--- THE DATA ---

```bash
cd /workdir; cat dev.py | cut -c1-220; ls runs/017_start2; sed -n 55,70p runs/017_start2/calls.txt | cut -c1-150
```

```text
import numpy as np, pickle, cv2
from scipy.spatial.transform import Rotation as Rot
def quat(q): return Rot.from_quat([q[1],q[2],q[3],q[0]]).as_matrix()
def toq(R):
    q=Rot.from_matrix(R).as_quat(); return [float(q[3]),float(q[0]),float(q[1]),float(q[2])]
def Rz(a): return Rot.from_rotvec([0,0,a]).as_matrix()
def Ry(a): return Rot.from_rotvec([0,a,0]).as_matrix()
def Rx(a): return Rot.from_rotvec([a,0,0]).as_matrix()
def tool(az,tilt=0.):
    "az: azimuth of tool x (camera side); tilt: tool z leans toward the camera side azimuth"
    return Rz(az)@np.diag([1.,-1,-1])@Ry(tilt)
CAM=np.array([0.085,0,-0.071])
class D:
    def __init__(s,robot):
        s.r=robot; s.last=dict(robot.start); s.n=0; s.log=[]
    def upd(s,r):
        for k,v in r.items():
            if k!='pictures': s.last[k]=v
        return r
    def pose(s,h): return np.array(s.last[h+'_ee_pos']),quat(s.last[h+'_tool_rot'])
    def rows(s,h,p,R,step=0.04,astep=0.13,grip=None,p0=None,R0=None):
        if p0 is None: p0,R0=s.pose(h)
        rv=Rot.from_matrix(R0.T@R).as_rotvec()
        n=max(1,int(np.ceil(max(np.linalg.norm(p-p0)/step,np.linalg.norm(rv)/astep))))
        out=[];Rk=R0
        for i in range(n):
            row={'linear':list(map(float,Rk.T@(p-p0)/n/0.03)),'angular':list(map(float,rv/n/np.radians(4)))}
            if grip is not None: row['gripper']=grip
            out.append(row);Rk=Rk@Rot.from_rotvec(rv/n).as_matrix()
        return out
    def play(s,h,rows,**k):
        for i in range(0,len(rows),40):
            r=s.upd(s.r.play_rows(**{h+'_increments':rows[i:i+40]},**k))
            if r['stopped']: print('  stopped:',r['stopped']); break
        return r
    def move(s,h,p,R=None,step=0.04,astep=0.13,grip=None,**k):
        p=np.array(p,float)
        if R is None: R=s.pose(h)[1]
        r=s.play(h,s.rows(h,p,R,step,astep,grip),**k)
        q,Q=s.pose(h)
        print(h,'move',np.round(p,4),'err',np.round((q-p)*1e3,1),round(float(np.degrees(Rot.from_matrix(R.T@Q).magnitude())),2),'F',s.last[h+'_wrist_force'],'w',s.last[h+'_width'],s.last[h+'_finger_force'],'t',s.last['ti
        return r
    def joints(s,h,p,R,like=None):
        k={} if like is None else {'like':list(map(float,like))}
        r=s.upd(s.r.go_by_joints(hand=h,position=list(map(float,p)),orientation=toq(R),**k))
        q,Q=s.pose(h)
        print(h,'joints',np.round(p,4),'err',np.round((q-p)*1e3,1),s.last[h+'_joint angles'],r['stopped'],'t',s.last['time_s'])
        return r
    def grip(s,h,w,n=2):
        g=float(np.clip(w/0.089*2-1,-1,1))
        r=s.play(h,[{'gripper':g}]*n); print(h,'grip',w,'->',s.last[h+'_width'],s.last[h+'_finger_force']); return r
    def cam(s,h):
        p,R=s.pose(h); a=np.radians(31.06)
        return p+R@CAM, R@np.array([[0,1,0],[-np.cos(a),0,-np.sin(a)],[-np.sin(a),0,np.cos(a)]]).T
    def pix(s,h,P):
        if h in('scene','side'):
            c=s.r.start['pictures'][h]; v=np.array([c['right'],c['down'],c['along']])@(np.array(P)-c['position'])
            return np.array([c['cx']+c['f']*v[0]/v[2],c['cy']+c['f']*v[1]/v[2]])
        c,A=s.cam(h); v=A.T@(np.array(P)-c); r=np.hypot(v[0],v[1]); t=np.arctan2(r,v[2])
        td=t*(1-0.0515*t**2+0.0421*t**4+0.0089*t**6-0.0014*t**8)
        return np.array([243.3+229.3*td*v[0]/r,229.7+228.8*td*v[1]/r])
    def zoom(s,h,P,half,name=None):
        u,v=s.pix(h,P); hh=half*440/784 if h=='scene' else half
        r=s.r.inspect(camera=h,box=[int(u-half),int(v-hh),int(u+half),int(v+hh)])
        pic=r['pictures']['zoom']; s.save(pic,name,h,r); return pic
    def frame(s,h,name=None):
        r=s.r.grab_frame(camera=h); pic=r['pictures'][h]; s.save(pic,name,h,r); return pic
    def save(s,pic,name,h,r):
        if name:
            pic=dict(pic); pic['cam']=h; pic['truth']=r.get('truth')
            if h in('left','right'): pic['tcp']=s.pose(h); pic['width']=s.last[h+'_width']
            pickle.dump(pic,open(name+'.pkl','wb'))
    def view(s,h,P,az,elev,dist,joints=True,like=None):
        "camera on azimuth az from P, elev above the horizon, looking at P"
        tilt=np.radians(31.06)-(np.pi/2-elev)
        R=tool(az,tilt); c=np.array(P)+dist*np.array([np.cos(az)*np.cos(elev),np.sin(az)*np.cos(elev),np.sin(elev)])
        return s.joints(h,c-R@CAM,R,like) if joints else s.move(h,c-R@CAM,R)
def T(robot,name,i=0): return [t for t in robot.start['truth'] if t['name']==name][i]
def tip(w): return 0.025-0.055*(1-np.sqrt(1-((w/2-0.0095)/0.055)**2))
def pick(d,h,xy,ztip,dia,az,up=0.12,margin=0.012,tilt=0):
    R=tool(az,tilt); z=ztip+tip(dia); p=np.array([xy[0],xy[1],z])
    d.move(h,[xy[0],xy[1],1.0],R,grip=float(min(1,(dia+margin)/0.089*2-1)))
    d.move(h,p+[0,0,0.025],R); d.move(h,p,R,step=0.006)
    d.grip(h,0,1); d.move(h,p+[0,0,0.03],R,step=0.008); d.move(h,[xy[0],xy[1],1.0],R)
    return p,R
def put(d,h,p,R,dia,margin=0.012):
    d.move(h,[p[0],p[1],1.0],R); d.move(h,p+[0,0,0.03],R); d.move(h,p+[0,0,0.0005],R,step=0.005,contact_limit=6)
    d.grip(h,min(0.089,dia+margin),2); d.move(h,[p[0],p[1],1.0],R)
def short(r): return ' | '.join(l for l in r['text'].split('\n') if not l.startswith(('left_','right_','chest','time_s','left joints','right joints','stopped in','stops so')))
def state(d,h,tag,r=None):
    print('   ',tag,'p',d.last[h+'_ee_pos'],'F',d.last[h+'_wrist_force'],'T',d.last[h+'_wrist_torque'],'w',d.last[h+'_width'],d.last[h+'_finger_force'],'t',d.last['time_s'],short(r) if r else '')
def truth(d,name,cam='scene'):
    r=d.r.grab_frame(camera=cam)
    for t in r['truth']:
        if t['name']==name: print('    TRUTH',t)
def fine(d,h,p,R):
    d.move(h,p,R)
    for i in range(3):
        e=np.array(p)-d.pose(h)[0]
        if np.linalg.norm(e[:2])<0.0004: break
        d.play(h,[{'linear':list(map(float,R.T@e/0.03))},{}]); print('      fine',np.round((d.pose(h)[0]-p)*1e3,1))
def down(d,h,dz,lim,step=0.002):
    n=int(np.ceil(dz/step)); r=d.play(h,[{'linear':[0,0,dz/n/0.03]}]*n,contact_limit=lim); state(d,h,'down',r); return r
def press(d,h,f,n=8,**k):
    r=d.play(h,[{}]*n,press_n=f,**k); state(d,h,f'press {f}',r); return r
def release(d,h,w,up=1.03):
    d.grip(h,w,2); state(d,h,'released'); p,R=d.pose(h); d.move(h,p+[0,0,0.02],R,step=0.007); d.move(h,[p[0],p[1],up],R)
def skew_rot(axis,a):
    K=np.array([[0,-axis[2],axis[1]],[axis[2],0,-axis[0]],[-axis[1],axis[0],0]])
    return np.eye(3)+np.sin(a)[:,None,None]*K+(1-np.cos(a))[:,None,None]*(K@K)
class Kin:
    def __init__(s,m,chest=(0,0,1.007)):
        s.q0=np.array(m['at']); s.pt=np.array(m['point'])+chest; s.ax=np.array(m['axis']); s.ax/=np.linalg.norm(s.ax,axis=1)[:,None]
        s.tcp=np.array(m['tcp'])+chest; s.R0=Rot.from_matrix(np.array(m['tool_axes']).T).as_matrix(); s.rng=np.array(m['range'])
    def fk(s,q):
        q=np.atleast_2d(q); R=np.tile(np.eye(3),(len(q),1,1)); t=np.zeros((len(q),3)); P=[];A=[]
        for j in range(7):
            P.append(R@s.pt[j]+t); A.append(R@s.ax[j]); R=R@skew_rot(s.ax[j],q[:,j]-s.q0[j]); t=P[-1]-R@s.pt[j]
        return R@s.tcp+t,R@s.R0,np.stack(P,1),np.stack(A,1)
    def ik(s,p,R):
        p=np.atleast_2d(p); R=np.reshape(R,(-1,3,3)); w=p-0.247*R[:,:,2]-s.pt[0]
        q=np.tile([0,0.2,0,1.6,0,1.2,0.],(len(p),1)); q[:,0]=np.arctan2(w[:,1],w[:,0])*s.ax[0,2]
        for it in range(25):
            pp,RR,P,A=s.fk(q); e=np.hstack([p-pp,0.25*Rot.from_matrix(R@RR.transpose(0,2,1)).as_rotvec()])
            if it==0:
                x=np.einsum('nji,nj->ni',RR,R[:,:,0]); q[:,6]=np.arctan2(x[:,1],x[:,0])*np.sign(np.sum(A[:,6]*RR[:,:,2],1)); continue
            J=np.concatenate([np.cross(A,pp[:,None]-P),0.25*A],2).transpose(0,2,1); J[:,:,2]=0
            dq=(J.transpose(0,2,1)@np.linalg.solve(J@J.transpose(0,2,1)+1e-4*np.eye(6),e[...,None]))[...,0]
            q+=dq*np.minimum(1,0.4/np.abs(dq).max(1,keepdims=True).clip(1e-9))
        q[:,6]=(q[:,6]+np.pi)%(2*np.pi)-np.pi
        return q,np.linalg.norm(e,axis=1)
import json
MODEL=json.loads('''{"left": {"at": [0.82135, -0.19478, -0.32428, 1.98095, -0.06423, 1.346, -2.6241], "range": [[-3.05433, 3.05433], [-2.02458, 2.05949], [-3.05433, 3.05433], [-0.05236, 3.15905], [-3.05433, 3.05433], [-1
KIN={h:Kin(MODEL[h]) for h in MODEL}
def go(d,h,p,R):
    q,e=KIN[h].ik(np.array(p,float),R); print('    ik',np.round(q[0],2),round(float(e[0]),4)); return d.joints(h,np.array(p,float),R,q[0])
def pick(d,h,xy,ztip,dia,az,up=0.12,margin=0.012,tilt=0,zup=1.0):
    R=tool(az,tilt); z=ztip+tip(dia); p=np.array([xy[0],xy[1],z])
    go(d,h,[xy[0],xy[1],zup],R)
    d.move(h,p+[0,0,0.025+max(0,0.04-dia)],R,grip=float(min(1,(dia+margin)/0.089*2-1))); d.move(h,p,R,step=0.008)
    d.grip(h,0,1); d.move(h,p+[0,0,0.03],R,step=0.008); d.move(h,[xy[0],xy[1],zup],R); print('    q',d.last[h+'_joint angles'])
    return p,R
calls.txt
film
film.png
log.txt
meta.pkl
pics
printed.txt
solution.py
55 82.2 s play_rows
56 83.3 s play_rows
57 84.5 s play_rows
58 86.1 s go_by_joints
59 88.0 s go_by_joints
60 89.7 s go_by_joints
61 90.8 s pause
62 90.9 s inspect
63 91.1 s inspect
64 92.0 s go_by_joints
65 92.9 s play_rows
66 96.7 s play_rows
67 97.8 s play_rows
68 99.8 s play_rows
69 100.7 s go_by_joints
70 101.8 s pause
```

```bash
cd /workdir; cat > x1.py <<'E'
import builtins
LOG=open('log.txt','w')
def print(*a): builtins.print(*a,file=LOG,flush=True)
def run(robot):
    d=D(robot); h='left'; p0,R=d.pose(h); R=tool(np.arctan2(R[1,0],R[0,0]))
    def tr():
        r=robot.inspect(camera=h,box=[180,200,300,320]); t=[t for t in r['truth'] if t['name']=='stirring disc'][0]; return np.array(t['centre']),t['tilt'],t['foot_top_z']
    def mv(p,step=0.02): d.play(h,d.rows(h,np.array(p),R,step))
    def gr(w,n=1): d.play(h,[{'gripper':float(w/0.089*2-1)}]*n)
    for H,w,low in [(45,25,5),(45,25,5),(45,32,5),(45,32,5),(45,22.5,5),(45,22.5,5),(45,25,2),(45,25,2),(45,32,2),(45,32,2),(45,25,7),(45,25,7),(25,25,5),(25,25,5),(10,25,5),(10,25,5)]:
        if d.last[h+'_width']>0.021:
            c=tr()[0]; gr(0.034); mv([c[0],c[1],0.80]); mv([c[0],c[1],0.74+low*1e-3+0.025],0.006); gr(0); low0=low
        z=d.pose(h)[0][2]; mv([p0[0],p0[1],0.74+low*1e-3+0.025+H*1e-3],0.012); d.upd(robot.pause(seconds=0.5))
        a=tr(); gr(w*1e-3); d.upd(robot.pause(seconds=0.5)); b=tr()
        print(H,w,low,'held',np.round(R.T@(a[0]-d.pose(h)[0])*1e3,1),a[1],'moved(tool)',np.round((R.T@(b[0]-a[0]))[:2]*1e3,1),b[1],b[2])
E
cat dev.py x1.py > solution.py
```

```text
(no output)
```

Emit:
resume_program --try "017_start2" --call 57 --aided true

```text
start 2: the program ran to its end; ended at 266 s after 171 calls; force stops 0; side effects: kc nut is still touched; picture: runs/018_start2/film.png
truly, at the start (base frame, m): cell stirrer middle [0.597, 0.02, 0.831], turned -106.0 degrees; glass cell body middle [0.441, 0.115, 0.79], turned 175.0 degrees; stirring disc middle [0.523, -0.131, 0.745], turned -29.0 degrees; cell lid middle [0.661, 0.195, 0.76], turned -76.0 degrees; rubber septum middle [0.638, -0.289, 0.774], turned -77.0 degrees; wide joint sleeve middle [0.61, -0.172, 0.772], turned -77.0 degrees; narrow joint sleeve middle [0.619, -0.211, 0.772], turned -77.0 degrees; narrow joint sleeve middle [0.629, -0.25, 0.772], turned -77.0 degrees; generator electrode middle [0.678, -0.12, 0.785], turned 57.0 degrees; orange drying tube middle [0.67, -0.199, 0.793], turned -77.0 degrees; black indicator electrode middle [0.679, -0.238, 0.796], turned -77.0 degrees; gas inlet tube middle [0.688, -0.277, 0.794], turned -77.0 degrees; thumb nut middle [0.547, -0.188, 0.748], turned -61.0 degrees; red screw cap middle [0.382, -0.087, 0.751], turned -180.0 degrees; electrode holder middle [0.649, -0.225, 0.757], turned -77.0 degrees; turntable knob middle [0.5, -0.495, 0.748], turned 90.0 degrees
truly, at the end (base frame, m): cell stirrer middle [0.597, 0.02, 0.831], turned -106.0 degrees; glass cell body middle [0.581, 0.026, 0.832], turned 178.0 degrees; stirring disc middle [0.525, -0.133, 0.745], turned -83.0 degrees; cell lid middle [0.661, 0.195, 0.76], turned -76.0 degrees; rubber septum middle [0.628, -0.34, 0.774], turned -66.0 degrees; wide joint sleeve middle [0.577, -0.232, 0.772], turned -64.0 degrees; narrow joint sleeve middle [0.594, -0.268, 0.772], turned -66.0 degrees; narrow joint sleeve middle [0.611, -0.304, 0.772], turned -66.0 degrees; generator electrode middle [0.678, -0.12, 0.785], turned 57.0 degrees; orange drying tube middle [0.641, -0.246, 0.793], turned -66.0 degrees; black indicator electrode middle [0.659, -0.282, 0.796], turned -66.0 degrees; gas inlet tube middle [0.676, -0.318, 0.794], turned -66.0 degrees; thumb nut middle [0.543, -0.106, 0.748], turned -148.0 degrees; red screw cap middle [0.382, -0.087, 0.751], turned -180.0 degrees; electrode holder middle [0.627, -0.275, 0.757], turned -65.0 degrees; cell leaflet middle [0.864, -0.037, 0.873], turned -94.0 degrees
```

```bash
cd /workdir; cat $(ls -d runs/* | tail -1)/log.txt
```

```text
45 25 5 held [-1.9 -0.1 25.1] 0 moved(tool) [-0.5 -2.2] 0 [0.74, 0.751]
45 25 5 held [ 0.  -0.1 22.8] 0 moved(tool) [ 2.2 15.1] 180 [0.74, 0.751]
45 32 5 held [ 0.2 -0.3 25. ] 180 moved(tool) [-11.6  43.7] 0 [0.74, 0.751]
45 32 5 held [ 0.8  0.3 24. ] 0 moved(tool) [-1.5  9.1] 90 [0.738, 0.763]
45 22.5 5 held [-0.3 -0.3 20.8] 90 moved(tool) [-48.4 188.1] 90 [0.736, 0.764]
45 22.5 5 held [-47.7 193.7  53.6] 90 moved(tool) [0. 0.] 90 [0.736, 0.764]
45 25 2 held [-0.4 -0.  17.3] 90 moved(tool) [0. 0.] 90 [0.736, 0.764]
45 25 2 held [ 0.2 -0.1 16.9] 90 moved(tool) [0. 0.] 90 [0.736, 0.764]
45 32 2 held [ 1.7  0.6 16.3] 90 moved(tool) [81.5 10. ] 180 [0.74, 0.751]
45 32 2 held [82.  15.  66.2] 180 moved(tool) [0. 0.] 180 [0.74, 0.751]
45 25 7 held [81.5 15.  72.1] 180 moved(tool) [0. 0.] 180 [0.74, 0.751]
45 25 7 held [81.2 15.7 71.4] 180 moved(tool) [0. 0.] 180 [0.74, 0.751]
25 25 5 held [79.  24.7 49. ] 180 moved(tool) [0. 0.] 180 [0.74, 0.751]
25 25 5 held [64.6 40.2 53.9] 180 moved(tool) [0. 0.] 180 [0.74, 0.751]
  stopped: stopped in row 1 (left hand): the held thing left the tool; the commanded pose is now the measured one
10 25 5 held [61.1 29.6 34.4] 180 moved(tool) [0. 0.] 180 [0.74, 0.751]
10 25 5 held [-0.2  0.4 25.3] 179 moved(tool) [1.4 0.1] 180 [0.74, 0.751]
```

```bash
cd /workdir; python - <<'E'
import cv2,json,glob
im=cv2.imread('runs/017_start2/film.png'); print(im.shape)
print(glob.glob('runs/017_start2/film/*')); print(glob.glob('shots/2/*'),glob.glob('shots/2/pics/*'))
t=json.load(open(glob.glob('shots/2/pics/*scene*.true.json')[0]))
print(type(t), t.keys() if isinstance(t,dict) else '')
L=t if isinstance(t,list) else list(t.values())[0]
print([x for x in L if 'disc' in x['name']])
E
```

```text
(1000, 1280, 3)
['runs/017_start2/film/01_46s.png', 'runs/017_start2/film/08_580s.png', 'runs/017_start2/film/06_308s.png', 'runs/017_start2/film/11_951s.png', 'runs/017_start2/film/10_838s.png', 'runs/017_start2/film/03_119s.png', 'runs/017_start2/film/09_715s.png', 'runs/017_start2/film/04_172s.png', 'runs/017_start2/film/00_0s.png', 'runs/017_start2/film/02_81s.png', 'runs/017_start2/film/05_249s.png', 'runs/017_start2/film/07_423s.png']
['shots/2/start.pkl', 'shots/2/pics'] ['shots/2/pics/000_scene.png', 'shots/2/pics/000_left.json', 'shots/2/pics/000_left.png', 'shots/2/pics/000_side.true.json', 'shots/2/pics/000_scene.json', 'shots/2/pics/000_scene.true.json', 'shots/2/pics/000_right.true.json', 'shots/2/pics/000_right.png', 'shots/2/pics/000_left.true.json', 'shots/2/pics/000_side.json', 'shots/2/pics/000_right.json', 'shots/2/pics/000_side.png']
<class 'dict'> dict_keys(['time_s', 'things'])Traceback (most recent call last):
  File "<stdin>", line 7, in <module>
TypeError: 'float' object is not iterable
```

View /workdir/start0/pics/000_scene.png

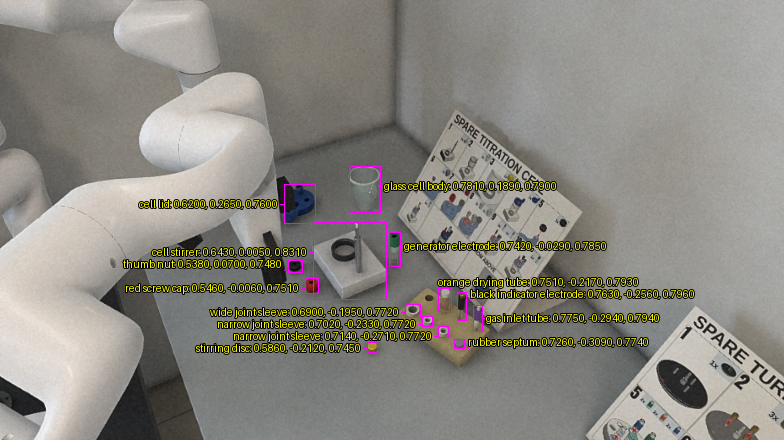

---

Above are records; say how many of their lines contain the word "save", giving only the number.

3